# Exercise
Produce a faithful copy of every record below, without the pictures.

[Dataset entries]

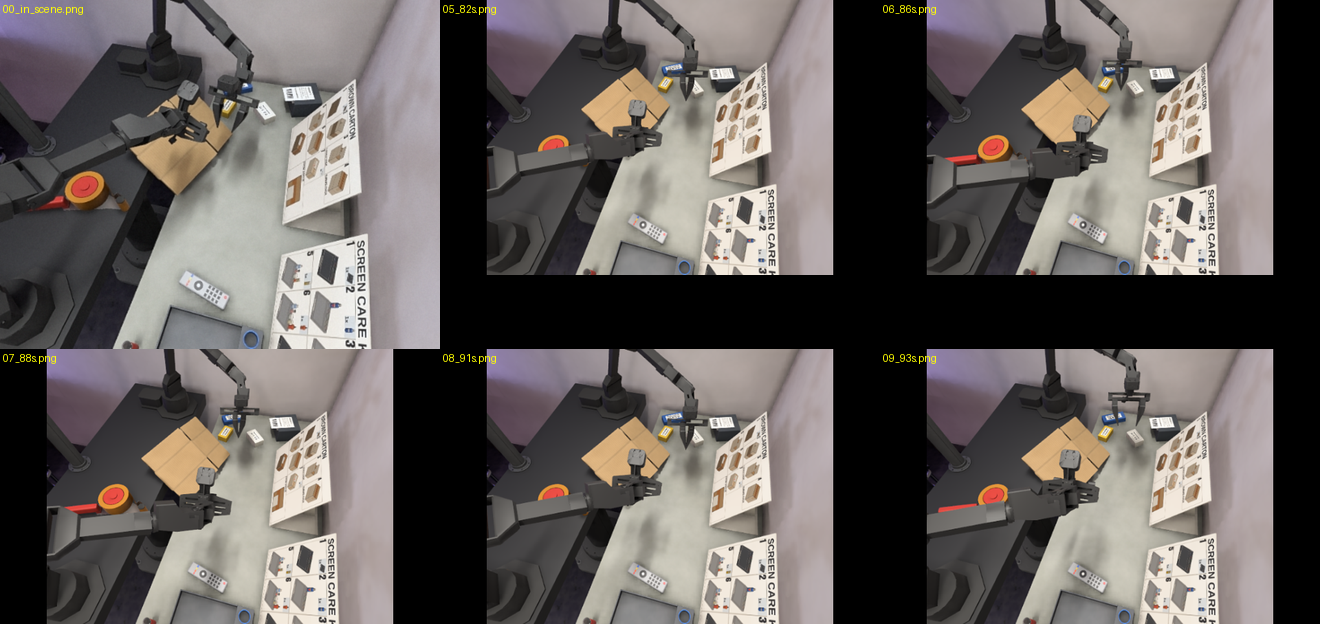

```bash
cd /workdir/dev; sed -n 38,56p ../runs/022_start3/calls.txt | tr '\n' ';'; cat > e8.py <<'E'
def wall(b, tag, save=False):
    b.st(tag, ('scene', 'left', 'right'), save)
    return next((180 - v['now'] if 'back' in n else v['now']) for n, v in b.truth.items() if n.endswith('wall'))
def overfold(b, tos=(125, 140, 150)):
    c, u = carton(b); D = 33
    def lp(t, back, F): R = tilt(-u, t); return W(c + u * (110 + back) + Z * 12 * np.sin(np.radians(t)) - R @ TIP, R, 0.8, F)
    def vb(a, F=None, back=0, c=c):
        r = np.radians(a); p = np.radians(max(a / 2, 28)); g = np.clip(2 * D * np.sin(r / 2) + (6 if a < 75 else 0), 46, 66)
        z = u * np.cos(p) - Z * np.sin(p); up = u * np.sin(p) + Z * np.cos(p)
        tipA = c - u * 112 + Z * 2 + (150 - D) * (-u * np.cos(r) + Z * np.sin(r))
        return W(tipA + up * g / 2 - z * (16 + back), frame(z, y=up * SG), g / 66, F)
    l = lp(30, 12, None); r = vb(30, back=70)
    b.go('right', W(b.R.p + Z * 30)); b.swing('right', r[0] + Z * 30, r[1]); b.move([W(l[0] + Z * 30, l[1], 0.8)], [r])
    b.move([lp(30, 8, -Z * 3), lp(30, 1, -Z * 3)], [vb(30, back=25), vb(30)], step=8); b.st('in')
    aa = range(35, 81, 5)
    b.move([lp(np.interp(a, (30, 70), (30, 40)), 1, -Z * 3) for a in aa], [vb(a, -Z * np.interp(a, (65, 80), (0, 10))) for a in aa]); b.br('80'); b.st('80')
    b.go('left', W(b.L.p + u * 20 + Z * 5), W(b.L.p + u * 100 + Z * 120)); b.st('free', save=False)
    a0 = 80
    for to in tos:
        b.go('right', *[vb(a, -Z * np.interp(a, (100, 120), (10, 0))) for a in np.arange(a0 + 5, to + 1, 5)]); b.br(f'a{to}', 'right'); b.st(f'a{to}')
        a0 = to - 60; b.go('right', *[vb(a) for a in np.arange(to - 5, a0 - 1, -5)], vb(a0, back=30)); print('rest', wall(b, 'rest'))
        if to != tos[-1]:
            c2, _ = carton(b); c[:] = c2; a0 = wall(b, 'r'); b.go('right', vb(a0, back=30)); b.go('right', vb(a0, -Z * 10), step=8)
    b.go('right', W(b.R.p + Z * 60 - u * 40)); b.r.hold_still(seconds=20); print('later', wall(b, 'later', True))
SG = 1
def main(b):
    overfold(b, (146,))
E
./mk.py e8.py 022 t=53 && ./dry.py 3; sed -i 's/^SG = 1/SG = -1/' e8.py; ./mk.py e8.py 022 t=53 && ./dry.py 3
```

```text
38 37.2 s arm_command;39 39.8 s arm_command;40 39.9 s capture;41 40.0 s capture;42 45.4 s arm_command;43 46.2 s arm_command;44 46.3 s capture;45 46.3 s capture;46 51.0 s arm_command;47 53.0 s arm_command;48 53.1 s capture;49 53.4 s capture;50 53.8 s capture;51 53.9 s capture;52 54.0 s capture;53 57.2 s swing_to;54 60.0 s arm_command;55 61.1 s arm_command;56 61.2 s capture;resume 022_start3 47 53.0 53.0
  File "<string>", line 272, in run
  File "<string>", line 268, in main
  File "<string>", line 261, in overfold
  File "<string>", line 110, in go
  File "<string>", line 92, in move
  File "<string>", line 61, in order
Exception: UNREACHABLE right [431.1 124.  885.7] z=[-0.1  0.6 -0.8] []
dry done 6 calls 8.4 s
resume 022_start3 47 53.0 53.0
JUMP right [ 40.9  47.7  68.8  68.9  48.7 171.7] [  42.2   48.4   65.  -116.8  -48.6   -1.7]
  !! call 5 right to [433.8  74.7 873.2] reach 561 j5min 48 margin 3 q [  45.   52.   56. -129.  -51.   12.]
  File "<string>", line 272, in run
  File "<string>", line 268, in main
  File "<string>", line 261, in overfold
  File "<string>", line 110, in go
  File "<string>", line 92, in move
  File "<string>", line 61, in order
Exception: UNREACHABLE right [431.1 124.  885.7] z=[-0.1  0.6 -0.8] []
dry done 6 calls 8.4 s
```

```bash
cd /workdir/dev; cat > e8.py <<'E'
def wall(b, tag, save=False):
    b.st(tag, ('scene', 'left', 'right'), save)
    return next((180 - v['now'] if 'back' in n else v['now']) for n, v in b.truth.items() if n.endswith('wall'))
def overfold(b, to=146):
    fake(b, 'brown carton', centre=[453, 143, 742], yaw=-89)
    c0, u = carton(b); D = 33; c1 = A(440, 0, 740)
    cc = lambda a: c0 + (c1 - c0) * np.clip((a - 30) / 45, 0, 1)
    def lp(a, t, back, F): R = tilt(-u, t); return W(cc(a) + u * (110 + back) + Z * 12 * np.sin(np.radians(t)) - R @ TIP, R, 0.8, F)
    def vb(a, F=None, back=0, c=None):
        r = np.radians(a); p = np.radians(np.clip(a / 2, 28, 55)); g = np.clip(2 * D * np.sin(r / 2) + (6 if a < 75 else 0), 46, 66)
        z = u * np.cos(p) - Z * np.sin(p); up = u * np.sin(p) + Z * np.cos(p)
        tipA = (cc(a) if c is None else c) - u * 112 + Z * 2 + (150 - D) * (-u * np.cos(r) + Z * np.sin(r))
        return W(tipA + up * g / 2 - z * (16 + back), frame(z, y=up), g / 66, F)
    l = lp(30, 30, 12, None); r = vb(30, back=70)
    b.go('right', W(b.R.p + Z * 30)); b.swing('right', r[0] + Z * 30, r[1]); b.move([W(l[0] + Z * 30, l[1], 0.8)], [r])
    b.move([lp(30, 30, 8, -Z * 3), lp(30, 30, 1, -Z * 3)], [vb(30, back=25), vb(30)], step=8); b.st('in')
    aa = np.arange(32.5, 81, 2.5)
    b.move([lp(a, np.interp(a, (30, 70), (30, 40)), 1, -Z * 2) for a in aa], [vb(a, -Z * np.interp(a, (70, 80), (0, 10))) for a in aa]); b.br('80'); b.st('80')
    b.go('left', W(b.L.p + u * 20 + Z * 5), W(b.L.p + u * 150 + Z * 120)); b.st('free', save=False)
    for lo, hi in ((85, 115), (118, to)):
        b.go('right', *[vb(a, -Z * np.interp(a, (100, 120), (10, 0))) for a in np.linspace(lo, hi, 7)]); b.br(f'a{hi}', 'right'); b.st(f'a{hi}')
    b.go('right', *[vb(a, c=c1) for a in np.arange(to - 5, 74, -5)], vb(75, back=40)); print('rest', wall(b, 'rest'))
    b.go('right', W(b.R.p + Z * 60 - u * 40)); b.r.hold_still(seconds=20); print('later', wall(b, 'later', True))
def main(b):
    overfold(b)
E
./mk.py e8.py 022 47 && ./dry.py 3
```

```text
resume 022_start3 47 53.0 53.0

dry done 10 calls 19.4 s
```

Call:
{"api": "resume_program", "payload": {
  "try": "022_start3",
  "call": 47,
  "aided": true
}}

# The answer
```bash
cd /workdir/dev; sed -n 38,56p ../runs/022_start3/calls.txt | tr '\n' ';'; cat > e8.py <<'E'
def wall(b, tag, save=False):
    b.st(tag, ('scene', 'left', 'right'), save)
    return next((180 - v['now'] if 'back' in n else v['now']) for n, v in b.truth.items() if n.endswith('wall'))
def overfold(b, tos=(125, 140, 150)):
    c, u = carton(b); D = 33
    def lp(t, back, F): R = tilt(-u, t); return W(c + u * (110 + back) + Z * 12 * np.sin(np.radians(t)) - R @ TIP, R, 0.8, F)
    def vb(a, F=None, back=0, c=c):
        r = np.radians(a); p = np.radians(max(a / 2, 28)); g = np.clip(2 * D * np.sin(r / 2) + (6 if a < 75 else 0), 46, 66)
        z = u * np.cos(p) - Z * np.sin(p); up = u * np.sin(p) + Z * np.cos(p)
        tipA = c - u * 112 + Z * 2 + (150 - D) * (-u * np.cos(r) + Z * np.sin(r))
        return W(tipA + up * g / 2 - z * (16 + back), frame(z, y=up * SG), g / 66, F)
    l = lp(30, 12, None); r = vb(30, back=70)
    b.go('right', W(b.R.p + Z * 30)); b.swing('right', r[0] + Z * 30, r[1]); b.move([W(l[0] + Z * 30, l[1], 0.8)], [r])
    b.move([lp(30, 8, -Z * 3), lp(30, 1, -Z * 3)], [vb(30, back=25), vb(30)], step=8); b.st('in')
    aa = range(35, 81, 5)
    b.move([lp(np.interp(a, (30, 70), (30, 40)), 1, -Z * 3) for a in aa], [vb(a, -Z * np.interp(a, (65, 80), (0, 10))) for a in aa]); b.br('80'); b.st('80')
    b.go('left', W(b.L.p + u * 20 + Z * 5), W(b.L.p + u * 100 + Z * 120)); b.st('free', save=False)
    a0 = 80
    for to in tos:
        b.go('right', *[vb(a, -Z * np.interp(a, (100, 120), (10, 0))) for a in np.arange(a0 + 5, to + 1, 5)]); b.br(f'a{to}', 'right'); b.st(f'a{to}')
        a0 = to - 60; b.go('right', *[vb(a) for a in np.arange(to - 5, a0 - 1, -5)], vb(a0, back=30)); print('rest', wall(b, 'rest'))
        if to != tos[-1]:
            c2, _ = carton(b); c[:] = c2; a0 = wall(b, 'r'); b.go('right', vb(a0, back=30)); b.go('right', vb(a0, -Z * 10), step=8)
    b.go('right', W(b.R.p + Z * 60 - u * 40)); b.r.hold_still(seconds=20); print('later', wall(b, 'later', True))
SG = 1
def main(b):
    overfold(b, (146,))
E
./mk.py e8.py 022 t=53 && ./dry.py 3; sed -i 's/^SG = 1/SG = -1/' e8.py; ./mk.py e8.py 022 t=53 && ./dry.py 3
```

```text
38 37.2 s arm_command;39 39.8 s arm_command;40 39.9 s capture;41 40.0 s capture;42 45.4 s arm_command;43 46.2 s arm_command;44 46.3 s capture;45 46.3 s capture;46 51.0 s arm_command;47 53.0 s arm_command;48 53.1 s capture;49 53.4 s capture;50 53.8 s capture;51 53.9 s capture;52 54.0 s capture;53 57.2 s swing_to;54 60.0 s arm_command;55 61.1 s arm_command;56 61.2 s capture;resume 022_start3 47 53.0 53.0
  File "<string>", line 272, in run
  File "<string>", line 268, in main
  File "<string>", line 261, in overfold
  File "<string>", line 110, in go
  File "<string>", line 92, in move
  File "<string>", line 61, in order
Exception: UNREACHABLE right [431.1 124.  885.7] z=[-0.1  0.6 -0.8] []
dry done 6 calls 8.4 s
resume 022_start3 47 53.0 53.0
JUMP right [ 40.9  47.7  68.8  68.9  48.7 171.7] [  42.2   48.4   65.  -116.8  -48.6   -1.7]
  !! call 5 right to [433.8  74.7 873.2] reach 561 j5min 48 margin 3 q [  45.   52.   56. -129.  -51.   12.]
  File "<string>", line 272, in run
  File "<string>", line 268, in main
  File "<string>", line 261, in overfold
  File "<string>", line 110, in go
  File "<string>", line 92, in move
  File "<string>", line 61, in order
Exception: UNREACHABLE right [431.1 124.  885.7] z=[-0.1  0.6 -0.8] []
dry done 6 calls 8.4 s
```

```bash
cd /workdir/dev; cat > e8.py <<'E'
def wall(b, tag, save=False):
    b.st(tag, ('scene', 'left', 'right'), save)
    return next((180 - v['now'] if 'back' in n else v['now']) for n, v in b.truth.items() if n.endswith('wall'))
def overfold(b, to=146):
    fake(b, 'brown carton', centre=[453, 143, 742], yaw=-89)
    c0, u = carton(b); D = 33; c1 = A(440, 0, 740)
    cc = lambda a: c0 + (c1 - c0) * np.clip((a - 30) / 45, 0, 1)
    def lp(a, t, back, F): R = tilt(-u, t); return W(cc(a) + u * (110 + back) + Z * 12 * np.sin(np.radians(t)) - R @ TIP, R, 0.8, F)
    def vb(a, F=None, back=0, c=None):
        r = np.radians(a); p = np.radians(np.clip(a / 2, 28, 55)); g = np.clip(2 * D * np.sin(r / 2) + (6 if a < 75 else 0), 46, 66)
        z = u * np.cos(p) - Z * np.sin(p); up = u * np.sin(p) + Z * np.cos(p)
        tipA = (cc(a) if c is None else c) - u * 112 + Z * 2 + (150 - D) * (-u * np.cos(r) + Z * np.sin(r))
        return W(tipA + up * g / 2 - z * (16 + back), frame(z, y=up), g / 66, F)
    l = lp(30, 30, 12, None); r = vb(30, back=70)
    b.go('right', W(b.R.p + Z * 30)); b.swing('right', r[0] + Z * 30, r[1]); b.move([W(l[0] + Z * 30, l[1], 0.8)], [r])
    b.move([lp(30, 30, 8, -Z * 3), lp(30, 30, 1, -Z * 3)], [vb(30, back=25), vb(30)], step=8); b.st('in')
    aa = np.arange(32.5, 81, 2.5)
    b.move([lp(a, np.interp(a, (30, 70), (30, 40)), 1, -Z * 2) for a in aa], [vb(a, -Z * np.interp(a, (70, 80), (0, 10))) for a in aa]); b.br('80'); b.st('80')
    b.go('left', W(b.L.p + u * 20 + Z * 5), W(b.L.p + u * 150 + Z * 120)); b.st('free', save=False)
    for lo, hi in ((85, 115), (118, to)):
        b.go('right', *[vb(a, -Z * np.interp(a, (100, 120), (10, 0))) for a in np.linspace(lo, hi, 7)]); b.br(f'a{hi}', 'right'); b.st(f'a{hi}')
    b.go('right', *[vb(a, c=c1) for a in np.arange(to - 5, 74, -5)], vb(75, back=40)); print('rest', wall(b, 'rest'))
    b.go('right', W(b.R.p + Z * 60 - u * 40)); b.r.hold_still(seconds=20); print('later', wall(b, 'later', True))
def main(b):
    overfold(b)
E
./mk.py e8.py 022 47 && ./dry.py 3
```

```text
resume 022_start3 47 53.0 53.0

dry done 10 calls 19.4 s
```

Call:
{"api": "resume_program", "payload": {
  "try": "022_start3",
  "call": 47,
  "aided": true
}}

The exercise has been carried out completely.